Twentieth-century European analysts of civil society, beginning with Antonio Gramsci, added three crucial components to this understanding. The first was an emphasis on the cultural and symbolic dimension of civil society -- its role in the formation of values, action-orienting norms, meanings, and identifications. From this perspective, civil society does not only transmit or inculcate established practices or beliefs. It is also a site of social contestation, wherein collective identities, ethical values, and alliances are forged. In this conception, then, the discourses and culture of civil society are politically relevant and multiple.

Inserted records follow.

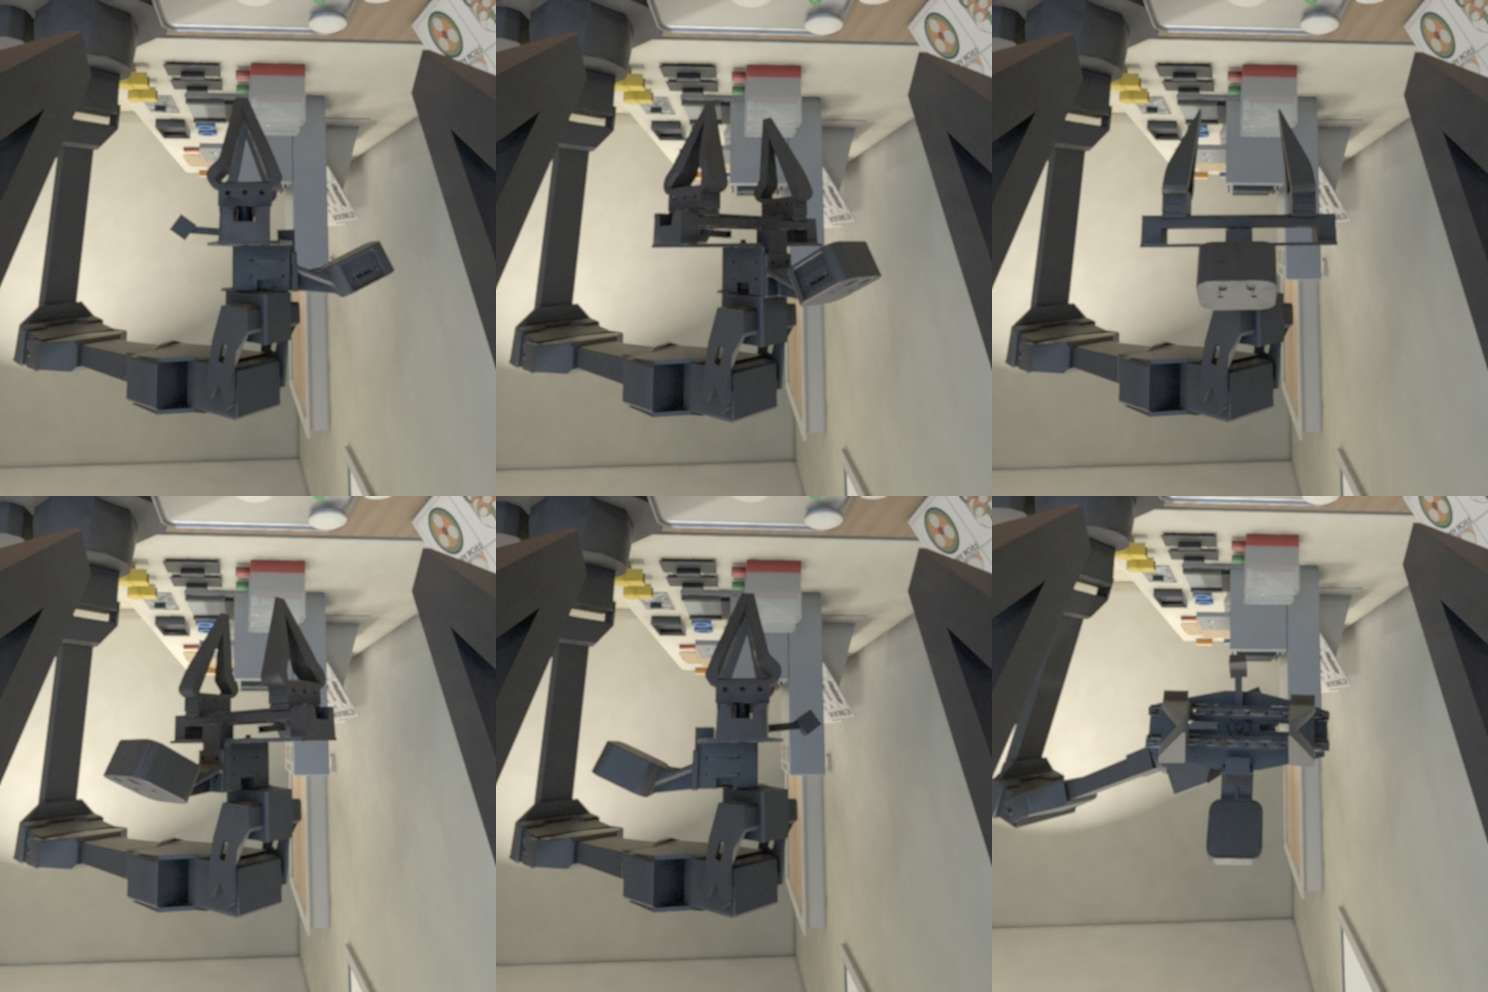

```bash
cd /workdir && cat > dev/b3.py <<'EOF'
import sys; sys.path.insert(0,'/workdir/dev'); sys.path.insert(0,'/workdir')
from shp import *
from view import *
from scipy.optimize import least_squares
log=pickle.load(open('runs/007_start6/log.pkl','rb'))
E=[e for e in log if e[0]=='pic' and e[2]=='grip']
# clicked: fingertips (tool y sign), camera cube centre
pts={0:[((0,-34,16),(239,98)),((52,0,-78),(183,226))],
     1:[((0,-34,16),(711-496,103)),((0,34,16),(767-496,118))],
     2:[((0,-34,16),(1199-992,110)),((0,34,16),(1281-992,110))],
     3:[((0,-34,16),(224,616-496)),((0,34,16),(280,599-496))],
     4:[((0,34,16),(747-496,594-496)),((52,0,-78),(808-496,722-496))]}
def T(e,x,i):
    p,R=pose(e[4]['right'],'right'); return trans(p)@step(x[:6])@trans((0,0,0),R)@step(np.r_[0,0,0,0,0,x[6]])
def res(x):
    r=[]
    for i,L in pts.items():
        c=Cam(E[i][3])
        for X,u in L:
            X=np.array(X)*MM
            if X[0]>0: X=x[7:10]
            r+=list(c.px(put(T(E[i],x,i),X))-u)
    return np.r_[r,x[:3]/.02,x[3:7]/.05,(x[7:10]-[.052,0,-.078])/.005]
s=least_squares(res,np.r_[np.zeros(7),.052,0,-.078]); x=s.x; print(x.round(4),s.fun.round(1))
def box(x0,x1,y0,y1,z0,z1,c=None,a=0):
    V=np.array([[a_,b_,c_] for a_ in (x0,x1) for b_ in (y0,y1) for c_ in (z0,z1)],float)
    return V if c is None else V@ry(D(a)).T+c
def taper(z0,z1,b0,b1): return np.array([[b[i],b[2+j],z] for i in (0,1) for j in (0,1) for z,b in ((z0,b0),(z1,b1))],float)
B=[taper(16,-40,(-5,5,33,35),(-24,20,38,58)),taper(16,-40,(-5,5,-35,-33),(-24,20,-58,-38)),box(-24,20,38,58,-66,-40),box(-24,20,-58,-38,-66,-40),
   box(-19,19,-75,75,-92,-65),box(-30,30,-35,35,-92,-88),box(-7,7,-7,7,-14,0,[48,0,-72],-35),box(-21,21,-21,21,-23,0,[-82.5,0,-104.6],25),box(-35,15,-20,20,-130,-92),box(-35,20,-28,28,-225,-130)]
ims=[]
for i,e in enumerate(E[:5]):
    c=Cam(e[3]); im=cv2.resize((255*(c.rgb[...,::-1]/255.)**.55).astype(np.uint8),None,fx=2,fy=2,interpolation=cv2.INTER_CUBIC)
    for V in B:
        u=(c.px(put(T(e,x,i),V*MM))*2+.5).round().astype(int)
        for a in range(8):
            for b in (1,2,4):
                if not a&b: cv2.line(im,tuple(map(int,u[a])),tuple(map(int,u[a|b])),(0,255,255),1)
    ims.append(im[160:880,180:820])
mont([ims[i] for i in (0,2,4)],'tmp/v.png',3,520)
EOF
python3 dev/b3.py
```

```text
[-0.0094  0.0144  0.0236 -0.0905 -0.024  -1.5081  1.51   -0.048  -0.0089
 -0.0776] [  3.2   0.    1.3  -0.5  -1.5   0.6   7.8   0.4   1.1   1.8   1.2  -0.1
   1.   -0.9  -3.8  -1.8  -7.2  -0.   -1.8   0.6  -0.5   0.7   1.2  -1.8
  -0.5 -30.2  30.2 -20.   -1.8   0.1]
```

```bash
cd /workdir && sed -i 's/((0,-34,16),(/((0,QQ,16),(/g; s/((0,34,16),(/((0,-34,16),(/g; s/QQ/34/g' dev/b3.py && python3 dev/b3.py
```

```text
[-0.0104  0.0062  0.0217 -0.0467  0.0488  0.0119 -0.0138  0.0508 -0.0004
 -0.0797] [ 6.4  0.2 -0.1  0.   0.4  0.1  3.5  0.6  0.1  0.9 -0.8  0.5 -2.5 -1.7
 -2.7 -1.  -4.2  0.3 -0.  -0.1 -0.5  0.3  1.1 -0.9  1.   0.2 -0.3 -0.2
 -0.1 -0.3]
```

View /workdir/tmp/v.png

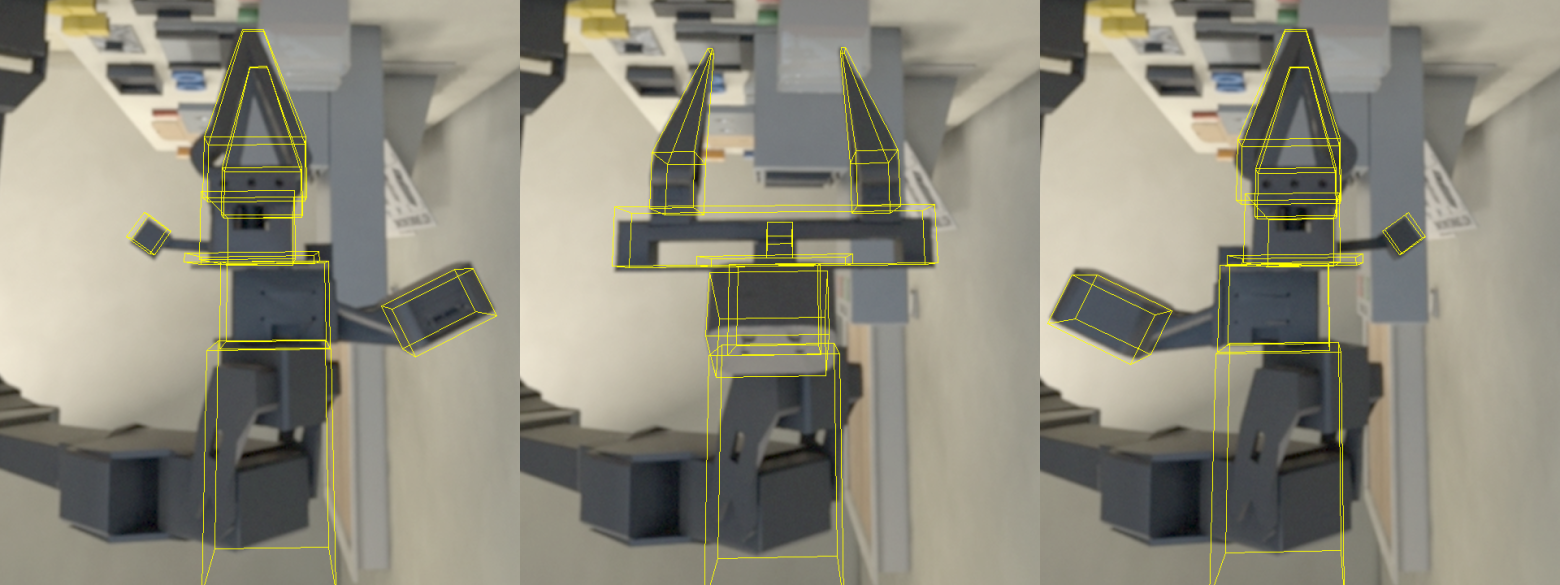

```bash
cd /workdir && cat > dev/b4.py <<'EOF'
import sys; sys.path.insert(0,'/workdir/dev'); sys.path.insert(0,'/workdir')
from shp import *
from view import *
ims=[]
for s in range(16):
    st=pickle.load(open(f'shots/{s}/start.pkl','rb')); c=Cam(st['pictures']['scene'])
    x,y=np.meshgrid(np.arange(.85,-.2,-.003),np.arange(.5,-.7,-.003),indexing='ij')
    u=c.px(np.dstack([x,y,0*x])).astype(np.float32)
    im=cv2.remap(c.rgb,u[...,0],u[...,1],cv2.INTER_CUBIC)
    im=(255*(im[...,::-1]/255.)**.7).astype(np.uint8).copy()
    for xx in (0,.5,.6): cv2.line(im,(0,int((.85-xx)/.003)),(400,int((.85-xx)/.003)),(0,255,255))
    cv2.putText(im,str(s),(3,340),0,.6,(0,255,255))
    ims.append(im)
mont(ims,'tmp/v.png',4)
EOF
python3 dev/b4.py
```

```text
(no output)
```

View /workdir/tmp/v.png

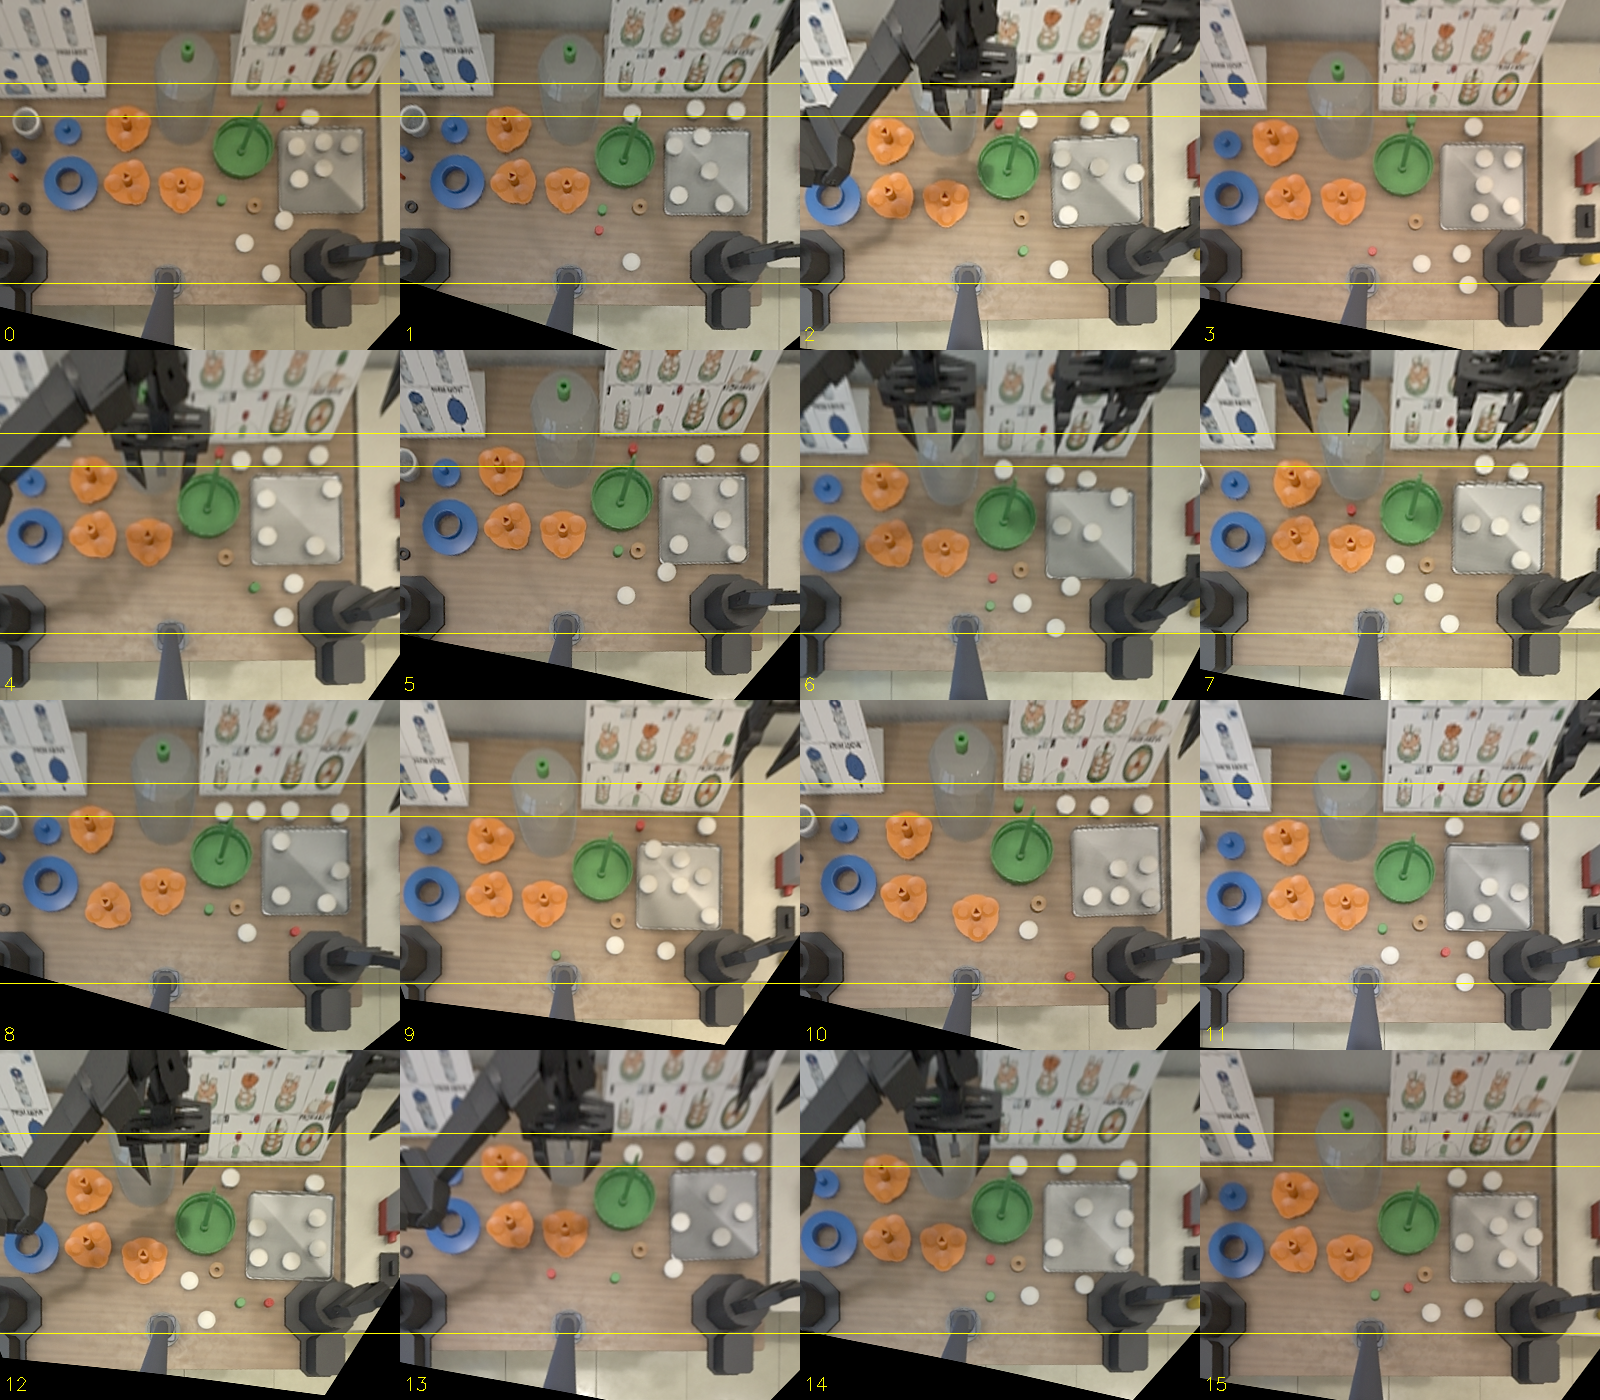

The second major contribution of twentieth-century analysts was an emphasis on the most dynamic, creative side of civil society -- informal networks, initiatives and social movements, as distinct from more formal voluntary associations and institutions and from class organizations (political parties, unions). Social movements articulate new social concerns and projects; they generate new values and collective identities. In struggles over democratization, they seek to reform not only the polity, but also the institutions of civil society itself.

The final key contribution in this century has been the communicative, deliberative conception of the "public sphere," developed primarily by Jurgen Habermas and his followers. The public sphere is where people can discuss matters of mutual concern as peers, and learn about facts, events, and the opinions, interests, and perspectives of others. Discourse on values, norms, laws, and policies generates politically relevant public opinion. These discussions can occur within various units of civil society (thus, we can speak of multiple "public spheres" or "civil publics"). But there is also a larger public sphere that mediates among the various mini-publics that emerge within and across associations, movements, religious organizations, clubs, local organizations of concerned citizens, and informal social networks in the creation of public opinion.

Habermas also recognizes institutionalized civil and political publics, such as legislatures and constitutional courts. Public opinion is meant to influence the debates within these institutions, and to bring under informal control the actions and decisions of rulers and lawmakers. Openness of access and parity of participation (equal voice) is the ideal underlying every institutional arrangement claiming democratic legitimacy. All citizens affected by public policy and laws should have the right to articulate their views, and all participants should be able to do so on equal terms.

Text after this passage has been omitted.